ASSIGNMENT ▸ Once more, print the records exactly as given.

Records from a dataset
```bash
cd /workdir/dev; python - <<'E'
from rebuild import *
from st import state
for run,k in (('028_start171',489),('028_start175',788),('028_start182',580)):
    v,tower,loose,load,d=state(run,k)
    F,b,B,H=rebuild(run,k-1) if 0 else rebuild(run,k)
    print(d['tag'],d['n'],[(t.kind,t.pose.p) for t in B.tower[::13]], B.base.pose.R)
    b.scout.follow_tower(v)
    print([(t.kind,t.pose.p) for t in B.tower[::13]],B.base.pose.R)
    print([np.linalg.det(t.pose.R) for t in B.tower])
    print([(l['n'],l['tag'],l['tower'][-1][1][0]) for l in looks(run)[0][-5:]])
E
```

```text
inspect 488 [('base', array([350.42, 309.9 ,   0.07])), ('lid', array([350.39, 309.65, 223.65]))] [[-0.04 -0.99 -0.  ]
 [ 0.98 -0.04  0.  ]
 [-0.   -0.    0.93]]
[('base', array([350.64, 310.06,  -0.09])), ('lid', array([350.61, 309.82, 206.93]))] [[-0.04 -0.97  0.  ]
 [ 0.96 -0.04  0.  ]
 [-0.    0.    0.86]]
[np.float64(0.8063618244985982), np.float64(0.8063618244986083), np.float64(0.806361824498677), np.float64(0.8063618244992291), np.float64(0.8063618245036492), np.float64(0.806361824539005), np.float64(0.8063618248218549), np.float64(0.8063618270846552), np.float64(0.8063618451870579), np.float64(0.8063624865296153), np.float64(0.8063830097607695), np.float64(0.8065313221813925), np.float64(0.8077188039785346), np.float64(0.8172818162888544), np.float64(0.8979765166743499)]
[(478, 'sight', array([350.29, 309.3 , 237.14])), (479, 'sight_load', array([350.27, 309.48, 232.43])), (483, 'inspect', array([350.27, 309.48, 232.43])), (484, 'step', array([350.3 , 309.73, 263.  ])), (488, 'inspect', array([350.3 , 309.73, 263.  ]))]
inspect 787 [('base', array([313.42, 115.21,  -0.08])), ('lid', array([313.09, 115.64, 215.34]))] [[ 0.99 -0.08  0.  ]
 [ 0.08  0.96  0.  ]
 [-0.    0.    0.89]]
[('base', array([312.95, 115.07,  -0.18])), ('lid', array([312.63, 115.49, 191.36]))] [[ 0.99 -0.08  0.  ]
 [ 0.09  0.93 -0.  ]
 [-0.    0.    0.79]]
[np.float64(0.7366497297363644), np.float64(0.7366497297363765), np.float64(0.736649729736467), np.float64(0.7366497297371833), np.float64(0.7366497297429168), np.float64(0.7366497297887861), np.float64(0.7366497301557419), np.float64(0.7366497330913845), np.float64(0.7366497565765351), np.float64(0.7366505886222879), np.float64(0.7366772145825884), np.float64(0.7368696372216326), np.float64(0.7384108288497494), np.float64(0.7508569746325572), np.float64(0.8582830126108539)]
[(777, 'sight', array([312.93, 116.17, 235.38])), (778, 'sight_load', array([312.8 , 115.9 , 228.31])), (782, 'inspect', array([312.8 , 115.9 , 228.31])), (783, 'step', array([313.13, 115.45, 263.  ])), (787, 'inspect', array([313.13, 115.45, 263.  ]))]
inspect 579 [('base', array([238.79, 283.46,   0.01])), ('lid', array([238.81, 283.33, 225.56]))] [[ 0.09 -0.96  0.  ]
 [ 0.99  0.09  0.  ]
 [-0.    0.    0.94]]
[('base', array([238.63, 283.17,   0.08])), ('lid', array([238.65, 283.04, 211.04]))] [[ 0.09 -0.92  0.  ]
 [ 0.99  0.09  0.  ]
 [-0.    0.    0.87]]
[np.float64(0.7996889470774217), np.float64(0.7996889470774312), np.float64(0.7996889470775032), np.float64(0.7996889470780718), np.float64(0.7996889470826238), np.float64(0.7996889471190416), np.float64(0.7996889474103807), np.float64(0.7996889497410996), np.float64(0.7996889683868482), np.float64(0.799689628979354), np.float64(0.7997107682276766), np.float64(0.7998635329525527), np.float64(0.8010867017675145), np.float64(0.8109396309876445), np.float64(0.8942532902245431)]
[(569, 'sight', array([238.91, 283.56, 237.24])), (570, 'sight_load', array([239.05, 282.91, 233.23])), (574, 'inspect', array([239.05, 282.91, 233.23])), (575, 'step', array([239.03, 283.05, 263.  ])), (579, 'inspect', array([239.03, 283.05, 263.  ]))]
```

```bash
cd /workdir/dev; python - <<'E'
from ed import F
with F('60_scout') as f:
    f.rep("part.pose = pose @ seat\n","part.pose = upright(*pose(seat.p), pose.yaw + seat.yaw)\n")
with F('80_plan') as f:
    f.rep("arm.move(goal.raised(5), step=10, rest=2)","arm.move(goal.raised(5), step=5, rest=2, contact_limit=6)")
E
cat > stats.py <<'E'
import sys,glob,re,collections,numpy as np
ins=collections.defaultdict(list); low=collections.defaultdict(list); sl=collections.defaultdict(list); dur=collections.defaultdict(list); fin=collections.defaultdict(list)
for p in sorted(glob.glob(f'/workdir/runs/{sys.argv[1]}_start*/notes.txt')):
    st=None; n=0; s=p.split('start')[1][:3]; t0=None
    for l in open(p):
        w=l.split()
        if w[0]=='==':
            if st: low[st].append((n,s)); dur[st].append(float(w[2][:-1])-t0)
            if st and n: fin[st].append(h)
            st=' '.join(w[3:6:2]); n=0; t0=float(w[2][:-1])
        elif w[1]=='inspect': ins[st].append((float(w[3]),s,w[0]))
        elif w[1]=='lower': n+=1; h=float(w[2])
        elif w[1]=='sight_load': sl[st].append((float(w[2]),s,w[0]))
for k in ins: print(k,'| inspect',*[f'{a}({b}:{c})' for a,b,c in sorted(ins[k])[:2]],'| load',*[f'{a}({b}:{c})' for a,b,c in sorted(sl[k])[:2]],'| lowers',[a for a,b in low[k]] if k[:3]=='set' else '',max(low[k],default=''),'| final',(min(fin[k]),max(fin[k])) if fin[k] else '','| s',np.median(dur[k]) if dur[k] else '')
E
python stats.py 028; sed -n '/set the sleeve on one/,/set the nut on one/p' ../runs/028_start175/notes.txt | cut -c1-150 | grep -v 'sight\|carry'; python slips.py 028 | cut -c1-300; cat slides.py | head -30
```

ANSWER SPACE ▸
```bash
cd /workdir/dev; python - <<'E'
from rebuild import *
from st import state
for run,k in (('028_start171',489),('028_start175',788),('028_start182',580)):
    v,tower,loose,load,d=state(run,k)
    F,b,B,H=rebuild(run,k-1) if 0 else rebuild(run,k)
    print(d['tag'],d['n'],[(t.kind,t.pose.p) for t in B.tower[::13]], B.base.pose.R)
    b.scout.follow_tower(v)
    print([(t.kind,t.pose.p) for t in B.tower[::13]],B.base.pose.R)
    print([np.linalg.det(t.pose.R) for t in B.tower])
    print([(l['n'],l['tag'],l['tower'][-1][1][0]) for l in looks(run)[0][-5:]])
E
```

```text
inspect 488 [('base', array([350.42, 309.9 ,   0.07])), ('lid', array([350.39, 309.65, 223.65]))] [[-0.04 -0.99 -0.  ]
 [ 0.98 -0.04  0.  ]
 [-0.   -0.    0.93]]
[('base', array([350.64, 310.06,  -0.09])), ('lid', array([350.61, 309.82, 206.93]))] [[-0.04 -0.97  0.  ]
 [ 0.96 -0.04  0.  ]
 [-0.    0.    0.86]]
[np.float64(0.8063618244985982), np.float64(0.8063618244986083), np.float64(0.806361824498677), np.float64(0.8063618244992291), np.float64(0.8063618245036492), np.float64(0.806361824539005), np.float64(0.8063618248218549), np.float64(0.8063618270846552), np.float64(0.8063618451870579), np.float64(0.8063624865296153), np.float64(0.8063830097607695), np.float64(0.8065313221813925), np.float64(0.8077188039785346), np.float64(0.8172818162888544), np.float64(0.8979765166743499)]
[(478, 'sight', array([350.29, 309.3 , 237.14])), (479, 'sight_load', array([350.27, 309.48, 232.43])), (483, 'inspect', array([350.27, 309.48, 232.43])), (484, 'step', array([350.3 , 309.73, 263.  ])), (488, 'inspect', array([350.3 , 309.73, 263.  ]))]
inspect 787 [('base', array([313.42, 115.21,  -0.08])), ('lid', array([313.09, 115.64, 215.34]))] [[ 0.99 -0.08  0.  ]
 [ 0.08  0.96  0.  ]
 [-0.    0.    0.89]]
[('base', array([312.95, 115.07,  -0.18])), ('lid', array([312.63, 115.49, 191.36]))] [[ 0.99 -0.08  0.  ]
 [ 0.09  0.93 -0.  ]
 [-0.    0.    0.79]]
[np.float64(0.7366497297363644), np.float64(0.7366497297363765), np.float64(0.736649729736467), np.float64(0.7366497297371833), np.float64(0.7366497297429168), np.float64(0.7366497297887861), np.float64(0.7366497301557419), np.float64(0.7366497330913845), np.float64(0.7366497565765351), np.float64(0.7366505886222879), np.float64(0.7366772145825884), np.float64(0.7368696372216326), np.float64(0.7384108288497494), np.float64(0.7508569746325572), np.float64(0.8582830126108539)]
[(777, 'sight', array([312.93, 116.17, 235.38])), (778, 'sight_load', array([312.8 , 115.9 , 228.31])), (782, 'inspect', array([312.8 , 115.9 , 228.31])), (783, 'step', array([313.13, 115.45, 263.  ])), (787, 'inspect', array([313.13, 115.45, 263.  ]))]
inspect 579 [('base', array([238.79, 283.46,   0.01])), ('lid', array([238.81, 283.33, 225.56]))] [[ 0.09 -0.96  0.  ]
 [ 0.99  0.09  0.  ]
 [-0.    0.    0.94]]
[('base', array([238.63, 283.17,   0.08])), ('lid', array([238.65, 283.04, 211.04]))] [[ 0.09 -0.92  0.  ]
 [ 0.99  0.09  0.  ]
 [-0.    0.    0.87]]
[np.float64(0.7996889470774217), np.float64(0.7996889470774312), np.float64(0.7996889470775032), np.float64(0.7996889470780718), np.float64(0.7996889470826238), np.float64(0.7996889471190416), np.float64(0.7996889474103807), np.float64(0.7996889497410996), np.float64(0.7996889683868482), np.float64(0.799689628979354), np.float64(0.7997107682276766), np.float64(0.7998635329525527), np.float64(0.8010867017675145), np.float64(0.8109396309876445), np.float64(0.8942532902245431)]
[(569, 'sight', array([238.91, 283.56, 237.24])), (570, 'sight_load', array([239.05, 282.91, 233.23])), (574, 'inspect', array([239.05, 282.91, 233.23])), (575, 'step', array([239.03, 283.05, 263.  ])), (579, 'inspect', array([239.03, 283.05, 263.  ]))]
```

```bash
cd /workdir/dev; python - <<'E'
from ed import F
with F('60_scout') as f:
    f.rep("part.pose = pose @ seat\n","part.pose = upright(*pose(seat.p), pose.yaw + seat.yaw)\n")
with F('80_plan') as f:
    f.rep("arm.move(goal.raised(5), step=10, rest=2)","arm.move(goal.raised(5), step=5, rest=2, contact_limit=6)")
E
cat > stats.py <<'E'
import sys,glob,re,collections,numpy as np
ins=collections.defaultdict(list); low=collections.defaultdict(list); sl=collections.defaultdict(list); dur=collections.defaultdict(list); fin=collections.defaultdict(list)
for p in sorted(glob.glob(f'/workdir/runs/{sys.argv[1]}_start*/notes.txt')):
    st=None; n=0; s=p.split('start')[1][:3]; t0=None
    for l in open(p):
        w=l.split()
        if w[0]=='==':
            if st: low[st].append((n,s)); dur[st].append(float(w[2][:-1])-t0)
            if st and n: fin[st].append(h)
            st=' '.join(w[3:6:2]); n=0; t0=float(w[2][:-1])
        elif w[1]=='inspect': ins[st].append((float(w[3]),s,w[0]))
        elif w[1]=='lower': n+=1; h=float(w[2])
        elif w[1]=='sight_load': sl[st].append((float(w[2]),s,w[0]))
for k in ins: print(k,'| inspect',*[f'{a}({b}:{c})' for a,b,c in sorted(ins[k])[:2]],'| load',*[f'{a}({b}:{c})' for a,b,c in sorted(sl[k])[:2]],'| lowers',[a for a,b in low[k]] if k[:3]=='set' else '',max(low[k],default=''),'| final',(min(fin[k]),max(fin[k])) if fin[k] else '','| s',np.median(dur[k]) if dur[k] else '')
E
python stats.py 028; sed -n '/set the sleeve on one/,/set the nut on one/p' ../runs/028_start175/notes.txt | cut -c1-150 | grep -v 'sight\|carry'; python slips.py 028 | cut -c1-300; cat slides.py | head -30
```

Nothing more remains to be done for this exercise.